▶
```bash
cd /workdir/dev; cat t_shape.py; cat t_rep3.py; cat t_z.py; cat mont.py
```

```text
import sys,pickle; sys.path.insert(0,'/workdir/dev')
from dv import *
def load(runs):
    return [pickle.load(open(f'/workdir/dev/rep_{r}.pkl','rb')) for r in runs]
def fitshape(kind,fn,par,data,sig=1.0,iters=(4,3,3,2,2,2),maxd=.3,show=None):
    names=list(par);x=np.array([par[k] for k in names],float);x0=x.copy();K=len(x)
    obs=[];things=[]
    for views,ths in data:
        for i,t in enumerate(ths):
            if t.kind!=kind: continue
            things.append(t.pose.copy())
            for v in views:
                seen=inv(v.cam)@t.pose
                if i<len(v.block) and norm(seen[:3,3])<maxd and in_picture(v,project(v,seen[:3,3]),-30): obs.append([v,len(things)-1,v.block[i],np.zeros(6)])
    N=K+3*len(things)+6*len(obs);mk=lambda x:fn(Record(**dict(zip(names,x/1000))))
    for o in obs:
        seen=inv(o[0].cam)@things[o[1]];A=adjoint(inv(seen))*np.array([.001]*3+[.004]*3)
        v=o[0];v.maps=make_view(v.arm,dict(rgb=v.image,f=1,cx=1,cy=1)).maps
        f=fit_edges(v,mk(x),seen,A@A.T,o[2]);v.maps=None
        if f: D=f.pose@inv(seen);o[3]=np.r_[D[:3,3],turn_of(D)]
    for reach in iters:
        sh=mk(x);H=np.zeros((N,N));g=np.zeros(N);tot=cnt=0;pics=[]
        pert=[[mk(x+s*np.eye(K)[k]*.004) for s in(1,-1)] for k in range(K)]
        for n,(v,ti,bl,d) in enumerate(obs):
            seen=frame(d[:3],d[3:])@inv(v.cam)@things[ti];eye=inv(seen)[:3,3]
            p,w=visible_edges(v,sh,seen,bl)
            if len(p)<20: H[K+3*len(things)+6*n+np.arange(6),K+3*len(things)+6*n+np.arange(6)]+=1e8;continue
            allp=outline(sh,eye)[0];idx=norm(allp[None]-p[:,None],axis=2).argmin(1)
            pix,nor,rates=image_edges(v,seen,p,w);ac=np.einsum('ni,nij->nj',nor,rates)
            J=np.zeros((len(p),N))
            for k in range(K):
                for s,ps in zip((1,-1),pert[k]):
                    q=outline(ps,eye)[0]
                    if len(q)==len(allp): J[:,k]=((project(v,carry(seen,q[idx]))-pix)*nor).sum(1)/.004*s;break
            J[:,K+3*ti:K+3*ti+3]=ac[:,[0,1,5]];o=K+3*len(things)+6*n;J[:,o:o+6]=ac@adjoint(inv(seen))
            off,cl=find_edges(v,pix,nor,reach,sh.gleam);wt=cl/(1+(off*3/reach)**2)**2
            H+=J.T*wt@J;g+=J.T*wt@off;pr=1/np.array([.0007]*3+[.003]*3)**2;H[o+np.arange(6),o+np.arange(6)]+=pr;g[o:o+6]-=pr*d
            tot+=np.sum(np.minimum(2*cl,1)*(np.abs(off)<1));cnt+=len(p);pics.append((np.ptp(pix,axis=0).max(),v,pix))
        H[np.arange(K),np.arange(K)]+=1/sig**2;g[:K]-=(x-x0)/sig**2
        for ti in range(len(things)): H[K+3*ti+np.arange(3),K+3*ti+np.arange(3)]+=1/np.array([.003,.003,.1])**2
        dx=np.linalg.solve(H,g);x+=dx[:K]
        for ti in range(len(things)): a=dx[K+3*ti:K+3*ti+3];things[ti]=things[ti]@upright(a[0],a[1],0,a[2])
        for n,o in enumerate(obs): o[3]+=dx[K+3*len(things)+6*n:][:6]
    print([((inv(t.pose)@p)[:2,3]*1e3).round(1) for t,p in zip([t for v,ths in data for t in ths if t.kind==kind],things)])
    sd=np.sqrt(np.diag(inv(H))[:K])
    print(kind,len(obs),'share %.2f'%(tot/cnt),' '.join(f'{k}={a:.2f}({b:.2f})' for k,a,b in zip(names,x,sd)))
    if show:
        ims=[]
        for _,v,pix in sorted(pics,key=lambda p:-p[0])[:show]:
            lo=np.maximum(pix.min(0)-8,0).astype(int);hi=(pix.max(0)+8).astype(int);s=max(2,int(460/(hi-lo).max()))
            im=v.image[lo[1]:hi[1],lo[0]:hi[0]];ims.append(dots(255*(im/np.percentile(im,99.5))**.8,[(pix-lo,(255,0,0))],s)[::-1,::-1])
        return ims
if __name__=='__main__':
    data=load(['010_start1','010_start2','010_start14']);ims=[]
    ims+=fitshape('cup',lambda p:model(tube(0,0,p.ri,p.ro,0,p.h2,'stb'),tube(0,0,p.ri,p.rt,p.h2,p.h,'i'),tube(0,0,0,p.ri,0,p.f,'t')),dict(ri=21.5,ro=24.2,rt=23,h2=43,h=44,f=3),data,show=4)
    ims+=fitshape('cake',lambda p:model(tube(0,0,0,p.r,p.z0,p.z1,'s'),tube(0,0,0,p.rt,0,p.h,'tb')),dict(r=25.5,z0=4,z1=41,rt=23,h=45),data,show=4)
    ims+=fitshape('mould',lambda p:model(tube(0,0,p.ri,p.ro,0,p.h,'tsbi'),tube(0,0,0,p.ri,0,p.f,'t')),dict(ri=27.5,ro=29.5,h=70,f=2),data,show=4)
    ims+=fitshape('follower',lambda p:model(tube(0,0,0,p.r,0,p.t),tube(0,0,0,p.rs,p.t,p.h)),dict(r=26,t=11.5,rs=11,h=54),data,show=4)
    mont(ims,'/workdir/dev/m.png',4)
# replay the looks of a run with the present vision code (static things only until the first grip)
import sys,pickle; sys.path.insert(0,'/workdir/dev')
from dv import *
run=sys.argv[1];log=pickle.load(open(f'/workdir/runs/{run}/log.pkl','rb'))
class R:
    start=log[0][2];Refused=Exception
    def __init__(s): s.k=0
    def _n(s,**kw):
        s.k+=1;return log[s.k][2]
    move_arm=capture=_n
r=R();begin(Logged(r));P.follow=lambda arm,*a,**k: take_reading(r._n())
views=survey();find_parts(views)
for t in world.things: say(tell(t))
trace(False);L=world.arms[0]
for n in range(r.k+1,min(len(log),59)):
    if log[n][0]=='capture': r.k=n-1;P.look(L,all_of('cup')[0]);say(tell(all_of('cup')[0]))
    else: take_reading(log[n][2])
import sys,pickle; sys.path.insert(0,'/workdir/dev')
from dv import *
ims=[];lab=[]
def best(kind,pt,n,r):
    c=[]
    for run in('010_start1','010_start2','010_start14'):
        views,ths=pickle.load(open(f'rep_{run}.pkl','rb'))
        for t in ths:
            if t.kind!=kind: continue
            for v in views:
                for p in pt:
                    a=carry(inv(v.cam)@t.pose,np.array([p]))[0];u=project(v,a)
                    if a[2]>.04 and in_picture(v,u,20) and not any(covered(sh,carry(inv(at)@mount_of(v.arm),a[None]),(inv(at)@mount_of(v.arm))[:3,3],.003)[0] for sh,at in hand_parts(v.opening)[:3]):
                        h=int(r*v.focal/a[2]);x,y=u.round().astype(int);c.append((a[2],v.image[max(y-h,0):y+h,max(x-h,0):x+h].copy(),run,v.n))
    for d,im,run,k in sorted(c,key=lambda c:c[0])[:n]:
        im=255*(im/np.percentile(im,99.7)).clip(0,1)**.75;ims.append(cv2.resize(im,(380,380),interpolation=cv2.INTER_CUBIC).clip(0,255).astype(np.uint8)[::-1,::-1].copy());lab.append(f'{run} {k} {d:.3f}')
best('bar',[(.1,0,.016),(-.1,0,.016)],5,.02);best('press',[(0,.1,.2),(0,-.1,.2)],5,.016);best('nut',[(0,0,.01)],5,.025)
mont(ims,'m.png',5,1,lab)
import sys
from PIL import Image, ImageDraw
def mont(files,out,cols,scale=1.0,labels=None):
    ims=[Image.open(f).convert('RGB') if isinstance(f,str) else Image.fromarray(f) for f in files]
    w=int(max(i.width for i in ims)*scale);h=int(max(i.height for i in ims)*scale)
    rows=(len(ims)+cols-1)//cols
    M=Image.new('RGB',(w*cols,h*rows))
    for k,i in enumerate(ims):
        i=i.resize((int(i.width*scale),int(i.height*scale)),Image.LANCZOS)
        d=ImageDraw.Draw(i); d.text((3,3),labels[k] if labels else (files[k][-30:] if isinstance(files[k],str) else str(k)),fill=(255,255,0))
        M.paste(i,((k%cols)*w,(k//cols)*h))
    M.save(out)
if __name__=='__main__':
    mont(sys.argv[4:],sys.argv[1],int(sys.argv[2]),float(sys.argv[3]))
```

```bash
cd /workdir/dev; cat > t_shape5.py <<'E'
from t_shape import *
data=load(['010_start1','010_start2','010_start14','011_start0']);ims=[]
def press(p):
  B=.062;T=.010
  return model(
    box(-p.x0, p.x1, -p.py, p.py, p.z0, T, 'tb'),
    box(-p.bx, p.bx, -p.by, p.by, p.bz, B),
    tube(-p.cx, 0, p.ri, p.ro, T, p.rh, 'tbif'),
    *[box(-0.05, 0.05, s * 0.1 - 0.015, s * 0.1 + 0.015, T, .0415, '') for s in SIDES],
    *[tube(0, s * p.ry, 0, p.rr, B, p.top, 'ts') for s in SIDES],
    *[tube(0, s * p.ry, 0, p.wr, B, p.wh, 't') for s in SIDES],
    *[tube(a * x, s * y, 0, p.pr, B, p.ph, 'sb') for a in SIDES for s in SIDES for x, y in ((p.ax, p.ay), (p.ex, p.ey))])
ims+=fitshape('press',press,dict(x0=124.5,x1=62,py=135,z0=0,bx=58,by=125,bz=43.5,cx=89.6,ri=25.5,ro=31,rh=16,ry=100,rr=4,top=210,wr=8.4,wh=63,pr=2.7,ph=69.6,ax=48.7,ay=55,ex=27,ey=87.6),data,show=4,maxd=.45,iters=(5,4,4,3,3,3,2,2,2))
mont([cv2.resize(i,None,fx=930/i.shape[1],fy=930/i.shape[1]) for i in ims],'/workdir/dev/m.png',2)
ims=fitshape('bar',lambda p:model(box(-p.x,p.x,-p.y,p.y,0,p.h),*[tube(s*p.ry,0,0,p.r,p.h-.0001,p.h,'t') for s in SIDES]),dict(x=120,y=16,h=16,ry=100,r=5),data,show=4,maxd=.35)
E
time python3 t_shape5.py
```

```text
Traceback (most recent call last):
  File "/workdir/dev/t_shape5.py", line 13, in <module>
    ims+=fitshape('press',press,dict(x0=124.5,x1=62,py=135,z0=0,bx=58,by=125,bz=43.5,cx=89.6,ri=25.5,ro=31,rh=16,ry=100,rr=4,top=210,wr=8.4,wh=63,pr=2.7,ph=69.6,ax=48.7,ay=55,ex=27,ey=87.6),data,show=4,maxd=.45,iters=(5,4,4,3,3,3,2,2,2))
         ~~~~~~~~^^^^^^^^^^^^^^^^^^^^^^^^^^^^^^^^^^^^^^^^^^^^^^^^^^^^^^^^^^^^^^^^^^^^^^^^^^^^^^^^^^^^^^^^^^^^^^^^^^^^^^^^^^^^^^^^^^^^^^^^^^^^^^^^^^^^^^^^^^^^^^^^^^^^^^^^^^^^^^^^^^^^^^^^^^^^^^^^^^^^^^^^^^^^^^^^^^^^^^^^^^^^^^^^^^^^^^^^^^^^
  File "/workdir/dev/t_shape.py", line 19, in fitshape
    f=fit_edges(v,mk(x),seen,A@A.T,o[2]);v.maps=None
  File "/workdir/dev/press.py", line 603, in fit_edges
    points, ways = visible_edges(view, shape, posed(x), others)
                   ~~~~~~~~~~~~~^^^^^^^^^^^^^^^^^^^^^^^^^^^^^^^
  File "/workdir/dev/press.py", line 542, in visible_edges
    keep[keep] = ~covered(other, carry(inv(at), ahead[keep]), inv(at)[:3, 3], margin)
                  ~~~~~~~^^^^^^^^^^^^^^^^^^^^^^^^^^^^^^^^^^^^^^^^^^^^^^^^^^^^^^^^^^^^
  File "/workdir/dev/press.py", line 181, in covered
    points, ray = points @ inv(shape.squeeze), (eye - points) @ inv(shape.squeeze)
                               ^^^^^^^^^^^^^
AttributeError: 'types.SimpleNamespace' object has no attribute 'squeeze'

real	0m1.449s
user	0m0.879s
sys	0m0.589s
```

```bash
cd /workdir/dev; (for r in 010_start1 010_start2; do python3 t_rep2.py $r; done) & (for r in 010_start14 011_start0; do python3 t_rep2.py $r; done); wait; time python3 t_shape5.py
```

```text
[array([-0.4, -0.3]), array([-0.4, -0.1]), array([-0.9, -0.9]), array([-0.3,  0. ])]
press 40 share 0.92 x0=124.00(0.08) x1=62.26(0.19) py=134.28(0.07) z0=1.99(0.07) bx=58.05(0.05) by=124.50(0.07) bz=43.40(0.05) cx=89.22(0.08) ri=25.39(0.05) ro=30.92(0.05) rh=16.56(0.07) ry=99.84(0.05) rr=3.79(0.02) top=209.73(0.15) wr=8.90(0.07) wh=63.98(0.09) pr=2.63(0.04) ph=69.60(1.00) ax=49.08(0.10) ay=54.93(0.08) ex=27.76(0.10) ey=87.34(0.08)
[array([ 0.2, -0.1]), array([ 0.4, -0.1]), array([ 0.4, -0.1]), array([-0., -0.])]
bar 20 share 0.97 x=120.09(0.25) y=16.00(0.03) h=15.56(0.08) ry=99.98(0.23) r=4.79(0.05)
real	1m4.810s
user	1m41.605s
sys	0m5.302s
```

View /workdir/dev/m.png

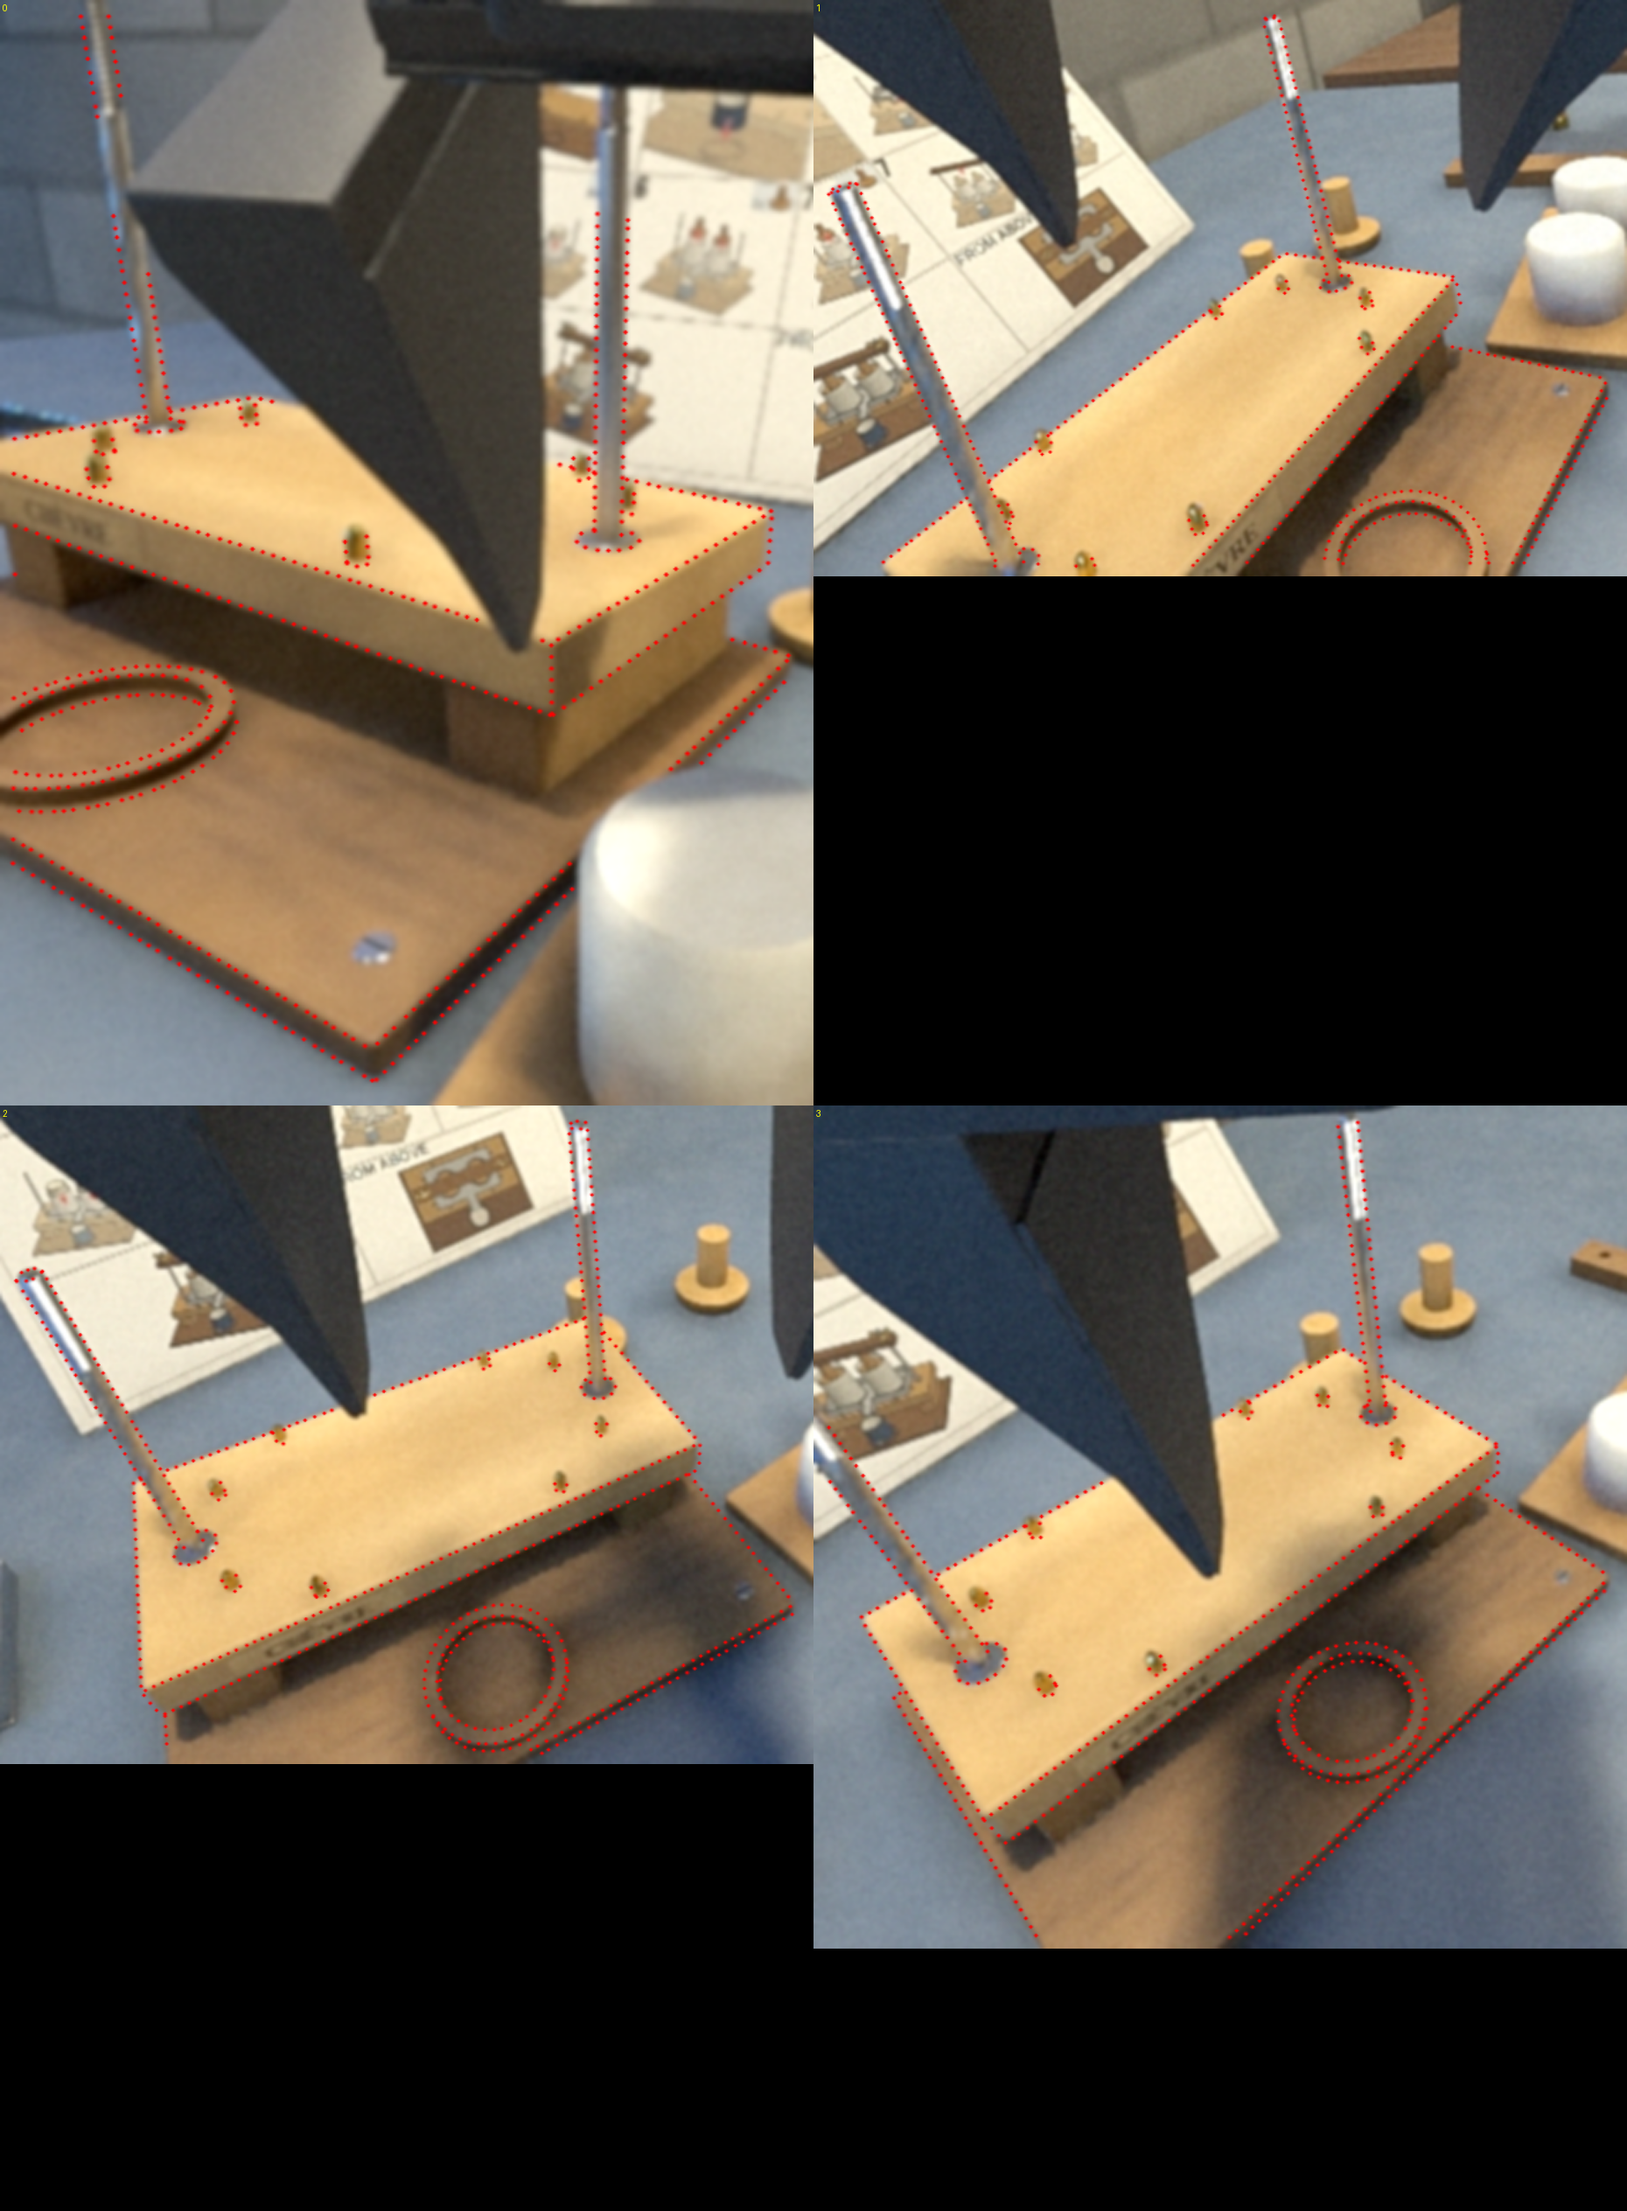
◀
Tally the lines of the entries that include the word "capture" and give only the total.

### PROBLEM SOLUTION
2